Teaching
I teach mathematics and statistics at the University of Arkansas at Little Rock and direct the Math Assistance Center. My teaching emphasizes conceptual understanding, durable public course materials, reproducible work, and the careful use of computational and AI tools.
This portfolio collects ten public course-material sites — two current courses and eight assembled course-material sites — described below.
Current courses
Public, durable resource sites for two of my current courses. Roster- and section-specific material lives in the LMS, not here.
Intro to Mathematical Software
LaTeX, R, Quarto, reproducible workflow, and careful AI-assisted work.
Data, evidence, models, uncertainty, and simulation.
Each public course site also carries its own notes, labs, and examples alongside curated resource collections — see the Math Software resources and the Intro Stats resources.
Undergraduate course sites
Alongside the two course sites above, I have assembled full public course-material sites for other undergraduate statistics and probability courses. Each is a coherent, self-contained resource site — synthesized notes, hands-on R/Quarto labs, and curated references — built in the same style as the sites above.
These are assembled course materials, not currently scheduled sections. Dates, weights, and final policies are not set here, and anything operational for a live offering would live in the LMS. Treat them as durable, public course resources rather than finished releases.
Priors, likelihoods, and posteriors; Bayesian regression; simulation, model checking, and hierarchical models.
Sample spaces, conditioning and Bayes’ rule, random variables, the standard distributions, and simulation.
Sampling distributions, likelihood and maximum likelihood, confidence intervals, hypothesis tests, the bootstrap, and Bayesian inference.
Regression, diagnostics, multiple predictors and adjustment, interactions, prediction and validation, and logistic regression.
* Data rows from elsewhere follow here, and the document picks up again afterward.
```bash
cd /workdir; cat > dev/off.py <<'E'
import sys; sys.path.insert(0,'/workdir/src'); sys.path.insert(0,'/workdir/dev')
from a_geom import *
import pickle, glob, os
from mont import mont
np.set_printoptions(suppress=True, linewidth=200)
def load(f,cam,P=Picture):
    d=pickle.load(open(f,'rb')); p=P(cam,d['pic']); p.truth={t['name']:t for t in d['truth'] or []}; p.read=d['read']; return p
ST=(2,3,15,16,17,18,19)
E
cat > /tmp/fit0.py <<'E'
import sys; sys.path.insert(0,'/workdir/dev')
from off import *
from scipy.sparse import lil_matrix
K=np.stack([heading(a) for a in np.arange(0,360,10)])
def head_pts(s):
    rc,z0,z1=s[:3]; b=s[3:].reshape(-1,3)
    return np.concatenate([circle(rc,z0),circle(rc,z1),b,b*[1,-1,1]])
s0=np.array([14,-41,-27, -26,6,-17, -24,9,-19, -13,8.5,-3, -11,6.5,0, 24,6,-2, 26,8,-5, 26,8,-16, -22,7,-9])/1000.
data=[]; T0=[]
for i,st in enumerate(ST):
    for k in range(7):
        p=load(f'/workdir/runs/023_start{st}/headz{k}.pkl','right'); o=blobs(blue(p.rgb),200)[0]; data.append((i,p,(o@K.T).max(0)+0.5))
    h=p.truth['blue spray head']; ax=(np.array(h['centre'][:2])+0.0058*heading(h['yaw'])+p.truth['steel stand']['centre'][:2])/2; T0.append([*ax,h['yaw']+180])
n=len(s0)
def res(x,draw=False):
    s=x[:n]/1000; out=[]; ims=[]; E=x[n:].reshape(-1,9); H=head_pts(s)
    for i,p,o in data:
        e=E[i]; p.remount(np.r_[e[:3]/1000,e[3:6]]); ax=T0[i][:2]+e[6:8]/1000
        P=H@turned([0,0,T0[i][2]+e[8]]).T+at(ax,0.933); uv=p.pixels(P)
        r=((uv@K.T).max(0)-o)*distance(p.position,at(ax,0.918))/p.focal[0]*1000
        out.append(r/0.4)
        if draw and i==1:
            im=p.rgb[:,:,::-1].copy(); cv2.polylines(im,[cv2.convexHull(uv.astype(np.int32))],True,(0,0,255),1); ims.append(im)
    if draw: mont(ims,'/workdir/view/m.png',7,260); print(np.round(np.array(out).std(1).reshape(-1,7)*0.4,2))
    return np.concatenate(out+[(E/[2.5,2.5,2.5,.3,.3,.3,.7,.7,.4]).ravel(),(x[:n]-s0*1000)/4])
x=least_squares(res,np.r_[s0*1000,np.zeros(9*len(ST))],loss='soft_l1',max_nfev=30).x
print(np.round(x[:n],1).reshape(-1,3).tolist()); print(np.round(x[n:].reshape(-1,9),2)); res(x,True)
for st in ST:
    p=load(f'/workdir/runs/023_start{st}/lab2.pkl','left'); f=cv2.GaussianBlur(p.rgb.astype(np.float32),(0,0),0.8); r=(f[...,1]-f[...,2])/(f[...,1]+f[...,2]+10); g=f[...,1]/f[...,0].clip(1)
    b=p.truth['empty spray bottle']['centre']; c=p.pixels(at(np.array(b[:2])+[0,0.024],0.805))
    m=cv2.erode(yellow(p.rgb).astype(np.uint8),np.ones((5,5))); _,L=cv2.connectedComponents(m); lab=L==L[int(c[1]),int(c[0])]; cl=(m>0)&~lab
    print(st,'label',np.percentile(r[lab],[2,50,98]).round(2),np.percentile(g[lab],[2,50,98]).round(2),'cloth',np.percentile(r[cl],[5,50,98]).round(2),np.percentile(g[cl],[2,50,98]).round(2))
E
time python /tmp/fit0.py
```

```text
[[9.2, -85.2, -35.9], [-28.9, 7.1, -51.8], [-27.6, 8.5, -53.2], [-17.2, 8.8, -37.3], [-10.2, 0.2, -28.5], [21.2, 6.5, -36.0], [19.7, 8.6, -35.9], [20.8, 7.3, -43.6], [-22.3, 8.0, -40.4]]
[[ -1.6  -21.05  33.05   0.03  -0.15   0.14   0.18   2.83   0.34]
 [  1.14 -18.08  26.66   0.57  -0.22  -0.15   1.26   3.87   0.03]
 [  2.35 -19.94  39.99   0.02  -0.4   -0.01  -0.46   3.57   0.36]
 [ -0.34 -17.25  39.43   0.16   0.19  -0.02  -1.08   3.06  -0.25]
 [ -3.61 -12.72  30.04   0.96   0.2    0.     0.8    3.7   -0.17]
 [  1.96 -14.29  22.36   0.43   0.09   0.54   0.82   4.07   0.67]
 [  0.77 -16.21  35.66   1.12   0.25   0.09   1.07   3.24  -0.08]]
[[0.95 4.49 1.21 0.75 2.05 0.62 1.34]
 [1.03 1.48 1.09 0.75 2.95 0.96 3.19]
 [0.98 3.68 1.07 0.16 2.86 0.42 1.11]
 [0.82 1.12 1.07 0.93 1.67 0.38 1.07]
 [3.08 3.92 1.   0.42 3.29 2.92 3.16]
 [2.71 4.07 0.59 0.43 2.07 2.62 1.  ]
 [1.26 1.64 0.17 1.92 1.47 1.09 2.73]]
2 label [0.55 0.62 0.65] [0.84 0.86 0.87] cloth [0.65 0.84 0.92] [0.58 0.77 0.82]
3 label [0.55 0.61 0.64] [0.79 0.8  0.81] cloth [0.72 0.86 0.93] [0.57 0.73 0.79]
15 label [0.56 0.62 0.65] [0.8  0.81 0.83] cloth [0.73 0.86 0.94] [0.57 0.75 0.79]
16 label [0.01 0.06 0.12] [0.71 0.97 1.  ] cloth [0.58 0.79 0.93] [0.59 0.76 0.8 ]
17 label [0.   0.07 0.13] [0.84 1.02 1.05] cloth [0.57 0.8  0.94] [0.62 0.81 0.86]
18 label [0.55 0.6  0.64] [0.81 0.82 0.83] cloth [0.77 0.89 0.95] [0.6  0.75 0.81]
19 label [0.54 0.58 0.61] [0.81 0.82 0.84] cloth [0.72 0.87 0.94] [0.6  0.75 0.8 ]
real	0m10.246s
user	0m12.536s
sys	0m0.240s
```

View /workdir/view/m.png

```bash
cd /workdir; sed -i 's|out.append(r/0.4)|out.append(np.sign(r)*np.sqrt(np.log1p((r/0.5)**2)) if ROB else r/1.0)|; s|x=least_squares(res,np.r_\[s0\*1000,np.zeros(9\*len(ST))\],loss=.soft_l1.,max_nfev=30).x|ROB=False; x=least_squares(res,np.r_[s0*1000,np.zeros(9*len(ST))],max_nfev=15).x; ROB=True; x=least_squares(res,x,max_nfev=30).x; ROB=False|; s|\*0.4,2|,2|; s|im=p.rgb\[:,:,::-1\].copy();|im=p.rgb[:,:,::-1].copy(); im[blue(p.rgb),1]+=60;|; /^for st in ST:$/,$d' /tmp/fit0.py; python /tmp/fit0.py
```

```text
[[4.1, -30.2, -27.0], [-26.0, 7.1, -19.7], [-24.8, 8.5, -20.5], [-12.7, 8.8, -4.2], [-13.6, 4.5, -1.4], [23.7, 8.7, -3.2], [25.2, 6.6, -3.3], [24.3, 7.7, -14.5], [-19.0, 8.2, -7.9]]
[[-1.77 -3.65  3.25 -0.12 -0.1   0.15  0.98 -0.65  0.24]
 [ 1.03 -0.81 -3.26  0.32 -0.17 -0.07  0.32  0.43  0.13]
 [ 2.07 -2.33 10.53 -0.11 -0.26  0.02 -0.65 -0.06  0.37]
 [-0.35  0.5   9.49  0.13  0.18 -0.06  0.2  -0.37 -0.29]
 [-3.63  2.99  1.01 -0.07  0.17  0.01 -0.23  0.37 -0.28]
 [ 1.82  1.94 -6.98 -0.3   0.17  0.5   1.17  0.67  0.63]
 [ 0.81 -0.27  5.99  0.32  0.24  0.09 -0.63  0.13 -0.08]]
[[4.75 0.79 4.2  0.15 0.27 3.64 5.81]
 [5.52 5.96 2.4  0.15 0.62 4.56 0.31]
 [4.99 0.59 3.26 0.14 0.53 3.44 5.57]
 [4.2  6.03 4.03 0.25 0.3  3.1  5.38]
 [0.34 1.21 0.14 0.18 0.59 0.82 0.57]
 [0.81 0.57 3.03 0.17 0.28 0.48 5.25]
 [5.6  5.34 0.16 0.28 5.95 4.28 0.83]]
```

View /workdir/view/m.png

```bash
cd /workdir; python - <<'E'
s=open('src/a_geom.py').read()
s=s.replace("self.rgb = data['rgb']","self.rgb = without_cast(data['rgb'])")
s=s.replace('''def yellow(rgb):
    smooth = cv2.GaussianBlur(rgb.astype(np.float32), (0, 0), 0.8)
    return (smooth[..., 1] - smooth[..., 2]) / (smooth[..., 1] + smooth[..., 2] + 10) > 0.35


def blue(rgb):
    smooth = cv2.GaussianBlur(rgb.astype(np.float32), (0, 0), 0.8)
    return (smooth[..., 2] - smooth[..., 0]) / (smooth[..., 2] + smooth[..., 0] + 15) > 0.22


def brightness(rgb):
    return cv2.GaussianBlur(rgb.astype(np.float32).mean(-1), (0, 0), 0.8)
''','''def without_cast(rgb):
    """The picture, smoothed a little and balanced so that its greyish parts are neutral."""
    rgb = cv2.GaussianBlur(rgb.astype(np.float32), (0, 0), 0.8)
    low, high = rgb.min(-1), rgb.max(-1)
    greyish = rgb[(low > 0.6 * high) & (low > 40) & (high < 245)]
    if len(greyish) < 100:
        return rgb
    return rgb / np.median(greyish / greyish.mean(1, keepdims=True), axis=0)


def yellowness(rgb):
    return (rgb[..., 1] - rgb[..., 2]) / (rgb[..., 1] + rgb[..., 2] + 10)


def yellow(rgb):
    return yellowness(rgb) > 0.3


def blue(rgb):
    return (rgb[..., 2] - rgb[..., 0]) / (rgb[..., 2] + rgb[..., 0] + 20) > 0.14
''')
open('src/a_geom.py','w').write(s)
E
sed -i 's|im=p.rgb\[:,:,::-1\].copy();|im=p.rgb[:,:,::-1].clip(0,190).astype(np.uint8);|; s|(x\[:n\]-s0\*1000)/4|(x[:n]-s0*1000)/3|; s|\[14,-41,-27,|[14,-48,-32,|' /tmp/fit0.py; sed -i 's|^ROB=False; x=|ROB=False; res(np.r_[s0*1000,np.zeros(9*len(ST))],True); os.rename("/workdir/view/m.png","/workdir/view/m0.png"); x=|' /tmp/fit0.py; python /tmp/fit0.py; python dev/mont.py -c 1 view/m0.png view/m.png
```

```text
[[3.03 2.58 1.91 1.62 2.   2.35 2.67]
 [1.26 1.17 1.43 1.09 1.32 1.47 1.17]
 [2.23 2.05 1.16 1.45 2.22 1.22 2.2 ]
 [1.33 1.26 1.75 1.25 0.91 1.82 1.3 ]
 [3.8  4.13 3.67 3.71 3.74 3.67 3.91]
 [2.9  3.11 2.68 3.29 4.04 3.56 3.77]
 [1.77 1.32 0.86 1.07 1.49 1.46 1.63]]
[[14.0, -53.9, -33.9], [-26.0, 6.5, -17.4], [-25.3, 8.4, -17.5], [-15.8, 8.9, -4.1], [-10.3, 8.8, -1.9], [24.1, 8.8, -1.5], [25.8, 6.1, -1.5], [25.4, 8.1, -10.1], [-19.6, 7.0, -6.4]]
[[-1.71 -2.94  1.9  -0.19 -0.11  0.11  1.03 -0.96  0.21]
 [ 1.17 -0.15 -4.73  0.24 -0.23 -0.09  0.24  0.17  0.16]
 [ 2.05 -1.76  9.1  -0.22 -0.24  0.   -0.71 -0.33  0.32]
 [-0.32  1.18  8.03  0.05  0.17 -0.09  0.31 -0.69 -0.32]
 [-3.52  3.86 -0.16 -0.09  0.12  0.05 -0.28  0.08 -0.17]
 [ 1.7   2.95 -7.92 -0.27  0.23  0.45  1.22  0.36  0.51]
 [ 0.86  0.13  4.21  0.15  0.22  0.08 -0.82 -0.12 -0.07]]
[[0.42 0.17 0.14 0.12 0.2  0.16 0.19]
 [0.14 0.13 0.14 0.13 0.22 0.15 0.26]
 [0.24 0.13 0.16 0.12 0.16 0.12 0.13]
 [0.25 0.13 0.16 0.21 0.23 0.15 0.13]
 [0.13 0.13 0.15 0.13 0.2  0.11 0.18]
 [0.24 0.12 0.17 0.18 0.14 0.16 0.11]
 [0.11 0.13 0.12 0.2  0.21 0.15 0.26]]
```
Modern SAS for Statistical Analytics
The professional SAS workflow: DATA steps, PROC SQL, cleaning and validation, the core procedures, ODS output, simulation, and reproducible reporting.
Design, Experiments & Causal Evidence
Random sampling vs random assignment, bias and confounding, blocked and factorial experiments, causal diagrams, sampling, and study critique.
Choosing and connecting methods across groups, factors, covariates, and categorical outcomes: paired and two-group comparisons, one- and two-way ANOVA, regression and ANCOVA, contingency tables, and logistic regression.
Resampling, Nonparametric & Robust Methods
Assumption-light inference: permutation and randomization tests, the bootstrap, rank-based methods, robust summaries and regression, and simulation studies of how methods behave.
Graduate course sites
Graduate-level course sites are in development in the same style as the collection above. They will be added here as they are assembled.
Course Builder
These ten public sites are the current public demonstration layer for Course Builder, a developing course-design harness I build and use. A Course Builder run does not improvise a course from a prompt; it extends a course as an explicit analytic object under stated controls — course context, source boundaries, pedagogy references, durable state, diagnostic gates, and human review. It is not autonomous course design: instructor judgment and release authority stay central, and graded, answer-key, and roster-specific material stays in the LMS, not on these public sites. See the research page for more.
Teaching approach
- Concepts before procedures. Students should understand why a method works before reaching for it, so the procedure becomes a tool rather than a ritual.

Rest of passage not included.